Хармс повернулся, смотрит во двор и любуется, как Мейзель муштрует людей.

— Не дремать, передний!.. Левой, два, три, четыре… Левой, два, три, четыре… Ноги выше! Горизонтально подымать!.. Левой, два, три, четыре… Левой, два, три, четыре…

Семьдесят два уже пробежали пять раз вокруг двора; некоторые бегут из последних сил и еле держатся на ногах. Непривычный бег вызывает колотье в боку, прилив крови к голове, боль в икрах. Как избавление слышат они команду: «Шагом!»

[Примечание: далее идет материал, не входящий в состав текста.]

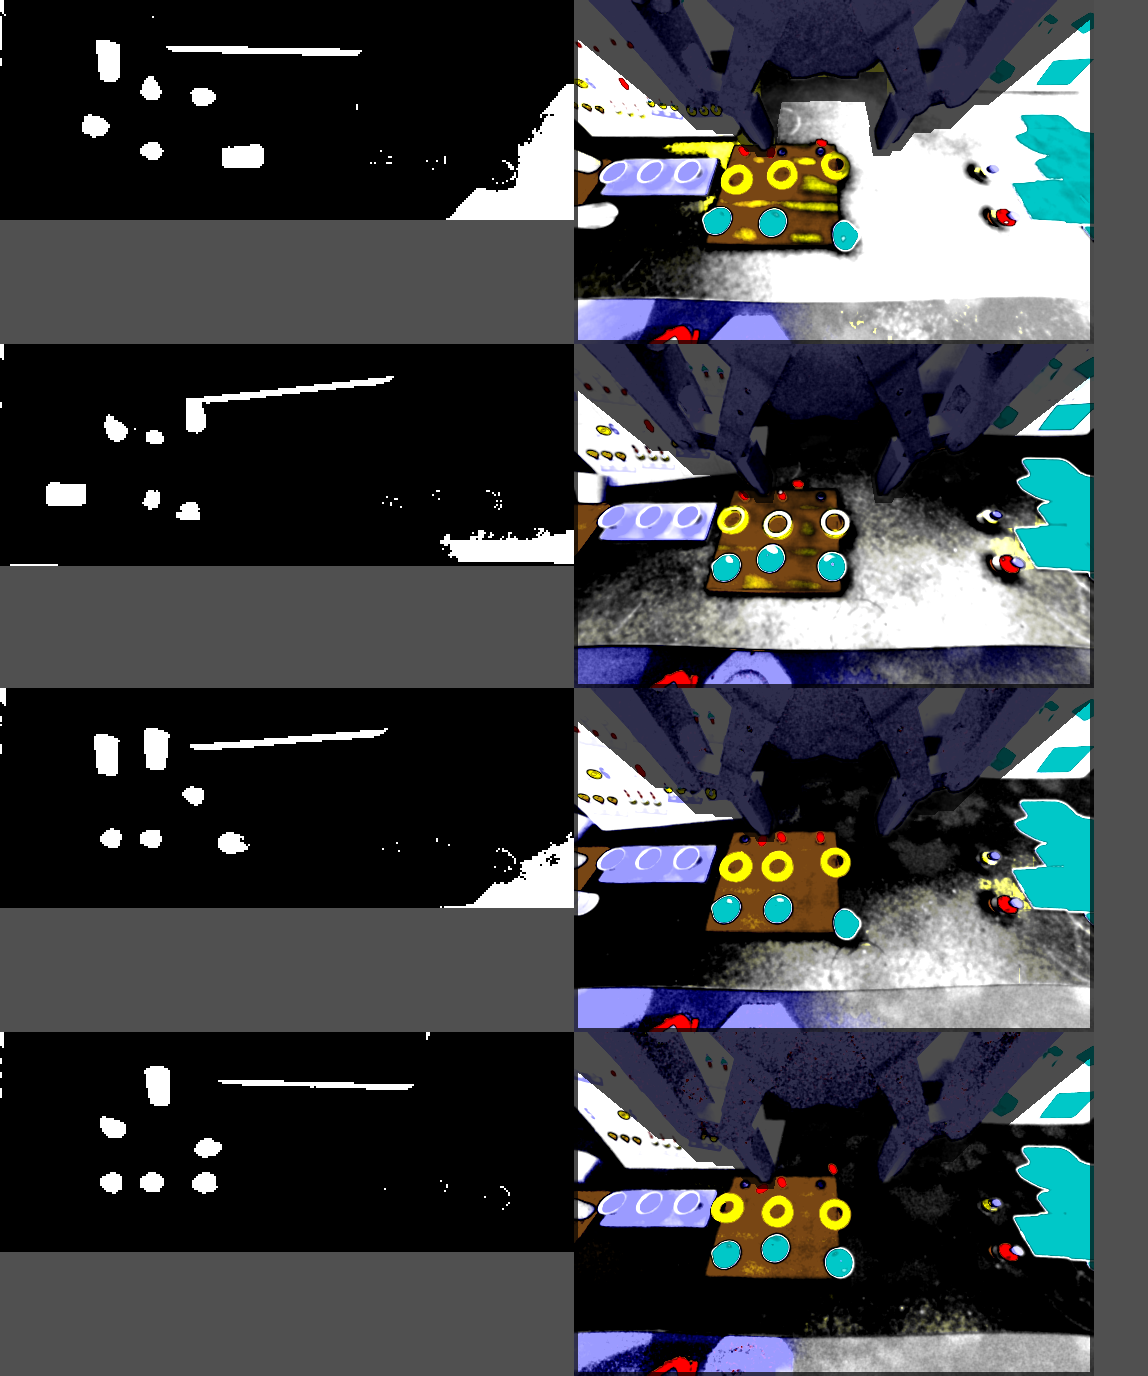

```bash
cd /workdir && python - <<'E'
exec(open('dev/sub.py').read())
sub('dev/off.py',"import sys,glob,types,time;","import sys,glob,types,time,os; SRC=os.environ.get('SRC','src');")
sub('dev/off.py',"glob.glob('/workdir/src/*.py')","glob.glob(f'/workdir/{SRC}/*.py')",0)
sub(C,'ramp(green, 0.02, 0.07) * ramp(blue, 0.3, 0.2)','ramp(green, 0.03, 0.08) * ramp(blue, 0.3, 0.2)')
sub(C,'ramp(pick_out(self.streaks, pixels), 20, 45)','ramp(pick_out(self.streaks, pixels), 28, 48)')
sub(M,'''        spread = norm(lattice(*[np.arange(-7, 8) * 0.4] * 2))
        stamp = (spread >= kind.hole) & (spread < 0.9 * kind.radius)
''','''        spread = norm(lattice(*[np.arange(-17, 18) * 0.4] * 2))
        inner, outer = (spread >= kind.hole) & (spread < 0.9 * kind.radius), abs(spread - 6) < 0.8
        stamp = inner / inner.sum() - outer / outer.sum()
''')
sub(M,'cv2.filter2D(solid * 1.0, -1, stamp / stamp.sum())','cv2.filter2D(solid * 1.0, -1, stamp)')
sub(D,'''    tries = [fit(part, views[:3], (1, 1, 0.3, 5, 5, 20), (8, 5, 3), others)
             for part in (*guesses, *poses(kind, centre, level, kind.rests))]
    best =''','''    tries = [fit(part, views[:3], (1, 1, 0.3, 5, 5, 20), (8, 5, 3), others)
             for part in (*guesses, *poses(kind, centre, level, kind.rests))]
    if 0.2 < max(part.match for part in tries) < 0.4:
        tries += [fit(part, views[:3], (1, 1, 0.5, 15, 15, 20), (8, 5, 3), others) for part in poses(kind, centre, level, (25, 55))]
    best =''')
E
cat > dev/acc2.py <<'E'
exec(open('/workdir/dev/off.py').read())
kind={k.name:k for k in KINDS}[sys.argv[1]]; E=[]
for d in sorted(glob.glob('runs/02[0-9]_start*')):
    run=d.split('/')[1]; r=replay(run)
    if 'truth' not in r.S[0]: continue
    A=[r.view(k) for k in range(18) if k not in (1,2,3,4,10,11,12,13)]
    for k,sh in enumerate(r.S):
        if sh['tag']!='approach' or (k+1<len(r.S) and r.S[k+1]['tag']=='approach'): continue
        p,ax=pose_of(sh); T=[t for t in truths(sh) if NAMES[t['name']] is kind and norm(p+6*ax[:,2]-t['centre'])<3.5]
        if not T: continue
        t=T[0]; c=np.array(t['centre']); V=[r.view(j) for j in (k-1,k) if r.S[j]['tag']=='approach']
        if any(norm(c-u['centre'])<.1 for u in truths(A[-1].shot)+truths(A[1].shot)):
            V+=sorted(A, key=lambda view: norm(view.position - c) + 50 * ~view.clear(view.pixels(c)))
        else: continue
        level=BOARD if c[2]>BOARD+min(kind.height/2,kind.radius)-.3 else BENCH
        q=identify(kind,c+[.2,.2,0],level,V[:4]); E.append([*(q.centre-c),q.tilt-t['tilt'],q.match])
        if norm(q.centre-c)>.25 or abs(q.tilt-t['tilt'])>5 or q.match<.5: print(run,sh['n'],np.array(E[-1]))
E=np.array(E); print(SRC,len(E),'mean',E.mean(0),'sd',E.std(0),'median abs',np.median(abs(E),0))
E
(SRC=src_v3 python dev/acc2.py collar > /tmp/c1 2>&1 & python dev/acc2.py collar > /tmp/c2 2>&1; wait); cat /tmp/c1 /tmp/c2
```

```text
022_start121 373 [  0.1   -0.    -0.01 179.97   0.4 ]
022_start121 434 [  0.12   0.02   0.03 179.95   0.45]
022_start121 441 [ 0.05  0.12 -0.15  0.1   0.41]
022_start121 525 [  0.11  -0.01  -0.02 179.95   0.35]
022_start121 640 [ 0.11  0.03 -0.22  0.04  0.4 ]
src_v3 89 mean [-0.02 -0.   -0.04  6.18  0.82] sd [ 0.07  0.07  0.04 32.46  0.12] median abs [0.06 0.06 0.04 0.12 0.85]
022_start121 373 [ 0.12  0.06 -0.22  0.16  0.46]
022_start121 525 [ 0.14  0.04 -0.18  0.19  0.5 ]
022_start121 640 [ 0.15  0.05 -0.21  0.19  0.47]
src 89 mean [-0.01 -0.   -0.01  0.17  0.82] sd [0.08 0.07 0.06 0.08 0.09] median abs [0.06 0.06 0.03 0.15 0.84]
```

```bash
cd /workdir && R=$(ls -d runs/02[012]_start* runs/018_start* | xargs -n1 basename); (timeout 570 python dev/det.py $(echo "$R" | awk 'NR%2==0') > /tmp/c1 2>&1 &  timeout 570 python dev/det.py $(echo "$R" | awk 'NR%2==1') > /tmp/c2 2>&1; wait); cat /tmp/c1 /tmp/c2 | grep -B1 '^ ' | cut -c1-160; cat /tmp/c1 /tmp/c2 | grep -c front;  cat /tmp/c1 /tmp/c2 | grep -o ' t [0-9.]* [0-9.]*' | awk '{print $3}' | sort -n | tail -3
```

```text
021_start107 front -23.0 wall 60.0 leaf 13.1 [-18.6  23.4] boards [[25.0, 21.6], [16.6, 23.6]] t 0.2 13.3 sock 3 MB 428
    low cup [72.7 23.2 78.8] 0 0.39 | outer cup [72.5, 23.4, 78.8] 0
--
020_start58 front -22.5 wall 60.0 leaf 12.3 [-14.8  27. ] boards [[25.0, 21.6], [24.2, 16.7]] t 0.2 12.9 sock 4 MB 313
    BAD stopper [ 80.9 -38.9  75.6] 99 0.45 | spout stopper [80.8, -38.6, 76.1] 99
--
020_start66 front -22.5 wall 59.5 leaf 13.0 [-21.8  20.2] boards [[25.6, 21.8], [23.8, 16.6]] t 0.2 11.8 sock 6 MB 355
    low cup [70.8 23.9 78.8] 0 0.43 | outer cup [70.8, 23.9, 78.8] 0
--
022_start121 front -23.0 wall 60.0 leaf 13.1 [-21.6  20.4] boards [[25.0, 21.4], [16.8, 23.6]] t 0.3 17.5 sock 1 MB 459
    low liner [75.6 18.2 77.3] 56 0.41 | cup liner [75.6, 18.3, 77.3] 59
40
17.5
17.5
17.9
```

— Левой! Левой! Левой, два, три, четыре…

Медленно собирают заключенные в спокойной маршировке новые силы. Легкие накачивают воздух, сердце стучит, как молоток.

— Левой! Левой! Левой, два, три, четыре… Свободно размахивать руками!.. Не сбиваться с шага!

Хармс вдруг снова поворачивается к Ленцеру, который смазывает жиром свои сапоги.

— Если они говорят, что денег в обрез, то где же справедливость? Почему это Дузеншену платят в четыре раза больше, чем нашему брату? Почему в конце концов, — и он понижает голос, — Эллерхузен так чудовищно много получает? Вот сообрази, сколько он получает. Как государственный советник — тысячу марок в месяц, это по основному окладу. А сколько как штандартенфюрер? Сколько как комендант лагеря? Это не похоже на то, что туговато с деньгами.

— Ты прав, конечно, но только будь осторожен, приятель! Не с каждым можно говорить об этом. Например, Пеппи. Он тебя живо упечет. Можно иметь свое мнение, но надо держать язык за зубами. Те, что там повыше, все равно и не почешутся.

— Да, но пусть не болтают о всеобщей нужде и не говорят, что нужно потерпеть, поголодать, когда сами сидят у корыта. Из этого ничего хорошего не выйдет! Но ты, бесспорно, прав. Такие разговоры я веду только с тобой, а не со всяким. И еще поберегись Риделя, он наушничает Дузеншену.

— Этого идиота, наверное, все еще мучают угрызения совести из-за инвалида с Железным крестом и с половиной легкого.